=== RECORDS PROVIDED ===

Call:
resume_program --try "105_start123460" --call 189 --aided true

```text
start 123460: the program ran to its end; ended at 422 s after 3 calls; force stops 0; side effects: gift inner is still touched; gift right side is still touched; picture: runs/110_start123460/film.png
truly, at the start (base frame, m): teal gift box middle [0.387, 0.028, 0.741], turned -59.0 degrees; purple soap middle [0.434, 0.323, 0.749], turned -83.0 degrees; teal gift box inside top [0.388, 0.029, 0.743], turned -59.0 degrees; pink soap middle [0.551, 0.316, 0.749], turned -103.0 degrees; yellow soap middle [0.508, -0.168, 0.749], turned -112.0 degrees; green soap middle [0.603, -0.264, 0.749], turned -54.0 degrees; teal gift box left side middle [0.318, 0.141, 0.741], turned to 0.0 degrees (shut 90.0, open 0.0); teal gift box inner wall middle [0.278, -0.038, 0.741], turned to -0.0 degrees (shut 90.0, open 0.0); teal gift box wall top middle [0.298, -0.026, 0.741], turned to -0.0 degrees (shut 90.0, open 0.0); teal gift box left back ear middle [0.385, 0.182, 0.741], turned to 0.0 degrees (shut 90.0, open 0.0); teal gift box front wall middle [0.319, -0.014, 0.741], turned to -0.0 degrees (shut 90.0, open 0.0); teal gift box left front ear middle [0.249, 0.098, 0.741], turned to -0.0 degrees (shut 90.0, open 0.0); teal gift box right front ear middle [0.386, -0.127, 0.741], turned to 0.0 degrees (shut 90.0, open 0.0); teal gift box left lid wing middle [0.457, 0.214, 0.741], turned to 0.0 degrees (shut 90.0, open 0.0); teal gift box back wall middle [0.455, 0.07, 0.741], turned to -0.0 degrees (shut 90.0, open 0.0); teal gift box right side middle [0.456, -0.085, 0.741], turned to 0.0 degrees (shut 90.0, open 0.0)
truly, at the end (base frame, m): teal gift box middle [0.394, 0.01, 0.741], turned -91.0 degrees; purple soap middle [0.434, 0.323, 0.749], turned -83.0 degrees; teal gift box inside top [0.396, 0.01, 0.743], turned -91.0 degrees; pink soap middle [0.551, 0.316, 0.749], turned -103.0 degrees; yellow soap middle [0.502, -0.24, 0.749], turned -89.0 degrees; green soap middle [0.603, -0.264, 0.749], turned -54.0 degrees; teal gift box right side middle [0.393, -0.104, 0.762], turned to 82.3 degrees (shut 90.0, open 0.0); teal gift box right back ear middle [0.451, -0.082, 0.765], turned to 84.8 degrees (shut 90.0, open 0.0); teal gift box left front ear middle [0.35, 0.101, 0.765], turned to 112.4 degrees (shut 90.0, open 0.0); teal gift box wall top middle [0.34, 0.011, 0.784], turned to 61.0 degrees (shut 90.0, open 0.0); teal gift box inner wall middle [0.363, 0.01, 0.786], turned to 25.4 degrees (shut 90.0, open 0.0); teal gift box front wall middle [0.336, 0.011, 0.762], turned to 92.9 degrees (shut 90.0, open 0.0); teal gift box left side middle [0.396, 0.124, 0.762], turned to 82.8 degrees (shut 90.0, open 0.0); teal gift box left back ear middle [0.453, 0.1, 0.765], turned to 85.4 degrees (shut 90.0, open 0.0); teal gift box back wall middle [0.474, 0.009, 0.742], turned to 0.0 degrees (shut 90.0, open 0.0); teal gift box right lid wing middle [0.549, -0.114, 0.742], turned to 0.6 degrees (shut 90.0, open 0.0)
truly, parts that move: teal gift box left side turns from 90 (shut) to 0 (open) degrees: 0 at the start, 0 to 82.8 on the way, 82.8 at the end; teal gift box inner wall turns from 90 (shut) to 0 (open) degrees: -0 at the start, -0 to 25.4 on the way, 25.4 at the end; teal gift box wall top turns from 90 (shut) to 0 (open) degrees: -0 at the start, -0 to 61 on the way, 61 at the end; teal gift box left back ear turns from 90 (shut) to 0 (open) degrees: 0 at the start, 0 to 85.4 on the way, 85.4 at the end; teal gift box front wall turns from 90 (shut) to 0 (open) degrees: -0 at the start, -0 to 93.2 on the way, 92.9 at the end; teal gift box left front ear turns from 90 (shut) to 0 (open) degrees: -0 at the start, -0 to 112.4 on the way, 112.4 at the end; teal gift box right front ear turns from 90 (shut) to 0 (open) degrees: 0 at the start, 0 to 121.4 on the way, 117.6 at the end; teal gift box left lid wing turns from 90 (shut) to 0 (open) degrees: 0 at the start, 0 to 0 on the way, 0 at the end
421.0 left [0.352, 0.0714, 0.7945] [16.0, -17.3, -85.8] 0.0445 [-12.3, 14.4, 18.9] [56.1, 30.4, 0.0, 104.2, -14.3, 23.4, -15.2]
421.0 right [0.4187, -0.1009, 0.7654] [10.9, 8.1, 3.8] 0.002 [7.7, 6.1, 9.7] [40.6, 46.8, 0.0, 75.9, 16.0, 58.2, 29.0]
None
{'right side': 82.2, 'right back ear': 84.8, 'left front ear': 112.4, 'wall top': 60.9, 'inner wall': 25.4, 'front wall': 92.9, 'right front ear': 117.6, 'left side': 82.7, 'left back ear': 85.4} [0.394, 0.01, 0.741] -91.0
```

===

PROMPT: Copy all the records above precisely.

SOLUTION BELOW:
Call:
resume_program --try "105_start123460" --call 189 --aided true

```text
start 123460: the program ran to its end; ended at 422 s after 3 calls; force stops 0; side effects: gift inner is still touched; gift right side is still touched; picture: runs/110_start123460/film.png
truly, at the start (base frame, m): teal gift box middle [0.387, 0.028, 0.741], turned -59.0 degrees; purple soap middle [0.434, 0.323, 0.749], turned -83.0 degrees; teal gift box inside top [0.388, 0.029, 0.743], turned -59.0 degrees; pink soap middle [0.551, 0.316, 0.749], turned -103.0 degrees; yellow soap middle [0.508, -0.168, 0.749], turned -112.0 degrees; green soap middle [0.603, -0.264, 0.749], turned -54.0 degrees; teal gift box left side middle [0.318, 0.141, 0.741], turned to 0.0 degrees (shut 90.0, open 0.0); teal gift box inner wall middle [0.278, -0.038, 0.741], turned to -0.0 degrees (shut 90.0, open 0.0); teal gift box wall top middle [0.298, -0.026, 0.741], turned to -0.0 degrees (shut 90.0, open 0.0); teal gift box left back ear middle [0.385, 0.182, 0.741], turned to 0.0 degrees (shut 90.0, open 0.0); teal gift box front wall middle [0.319, -0.014, 0.741], turned to -0.0 degrees (shut 90.0, open 0.0); teal gift box left front ear middle [0.249, 0.098, 0.741], turned to -0.0 degrees (shut 90.0, open 0.0); teal gift box right front ear middle [0.386, -0.127, 0.741], turned to 0.0 degrees (shut 90.0, open 0.0); teal gift box left lid wing middle [0.457, 0.214, 0.741], turned to 0.0 degrees (shut 90.0, open 0.0); teal gift box back wall middle [0.455, 0.07, 0.741], turned to -0.0 degrees (shut 90.0, open 0.0); teal gift box right side middle [0.456, -0.085, 0.741], turned to 0.0 degrees (shut 90.0, open 0.0)
truly, at the end (base frame, m): teal gift box middle [0.394, 0.01, 0.741], turned -91.0 degrees; purple soap middle [0.434, 0.323, 0.749], turned -83.0 degrees; teal gift box inside top [0.396, 0.01, 0.743], turned -91.0 degrees; pink soap middle [0.551, 0.316, 0.749], turned -103.0 degrees; yellow soap middle [0.502, -0.24, 0.749], turned -89.0 degrees; green soap middle [0.603, -0.264, 0.749], turned -54.0 degrees; teal gift box right side middle [0.393, -0.104, 0.762], turned to 82.3 degrees (shut 90.0, open 0.0); teal gift box right back ear middle [0.451, -0.082, 0.765], turned to 84.8 degrees (shut 90.0, open 0.0); teal gift box left front ear middle [0.35, 0.101, 0.765], turned to 112.4 degrees (shut 90.0, open 0.0); teal gift box wall top middle [0.34, 0.011, 0.784], turned to 61.0 degrees (shut 90.0, open 0.0); teal gift box inner wall middle [0.363, 0.01, 0.786], turned to 25.4 degrees (shut 90.0, open 0.0); teal gift box front wall middle [0.336, 0.011, 0.762], turned to 92.9 degrees (shut 90.0, open 0.0); teal gift box left side middle [0.396, 0.124, 0.762], turned to 82.8 degrees (shut 90.0, open 0.0); teal gift box left back ear middle [0.453, 0.1, 0.765], turned to 85.4 degrees (shut 90.0, open 0.0); teal gift box back wall middle [0.474, 0.009, 0.742], turned to 0.0 degrees (shut 90.0, open 0.0); teal gift box right lid wing middle [0.549, -0.114, 0.742], turned to 0.6 degrees (shut 90.0, open 0.0)
truly, parts that move: teal gift box left side turns from 90 (shut) to 0 (open) degrees: 0 at the start, 0 to 82.8 on the way, 82.8 at the end; teal gift box inner wall turns from 90 (shut) to 0 (open) degrees: -0 at the start, -0 to 25.4 on the way, 25.4 at the end; teal gift box wall top turns from 90 (shut) to 0 (open) degrees: -0 at the start, -0 to 61 on the way, 61 at the end; teal gift box left back ear turns from 90 (shut) to 0 (open) degrees: 0 at the start, 0 to 85.4 on the way, 85.4 at the end; teal gift box front wall turns from 90 (shut) to 0 (open) degrees: -0 at the start, -0 to 93.2 on the way, 92.9 at the end; teal gift box left front ear turns from 90 (shut) to 0 (open) degrees: -0 at the start, -0 to 112.4 on the way, 112.4 at the end; teal gift box right front ear turns from 90 (shut) to 0 (open) degrees: 0 at the start, 0 to 121.4 on the way, 117.6 at the end; teal gift box left lid wing turns from 90 (shut) to 0 (open) degrees: 0 at the start, 0 to 0 on the way, 0 at the end
421.0 left [0.352, 0.0714, 0.7945] [16.0, -17.3, -85.8] 0.0445 [-12.3, 14.4, 18.9] [56.1, 30.4, 0.0, 104.2, -14.3, 23.4, -15.2]
421.0 right [0.4187, -0.1009, 0.7654] [10.9, 8.1, 3.8] 0.002 [7.7, 6.1, 9.7] [40.6, 46.8, 0.0, 75.9, 16.0, 58.2, 29.0]
None
{'right side': 82.2, 'right back ear': 84.8, 'left front ear': 112.4, 'wall top': 60.9, 'inner wall': 25.4, 'front wall': 92.9, 'right front ear': 117.6, 'left side': 82.7, 'left back ear': 85.4} [0.394, 0.01, 0.741] -91.0
```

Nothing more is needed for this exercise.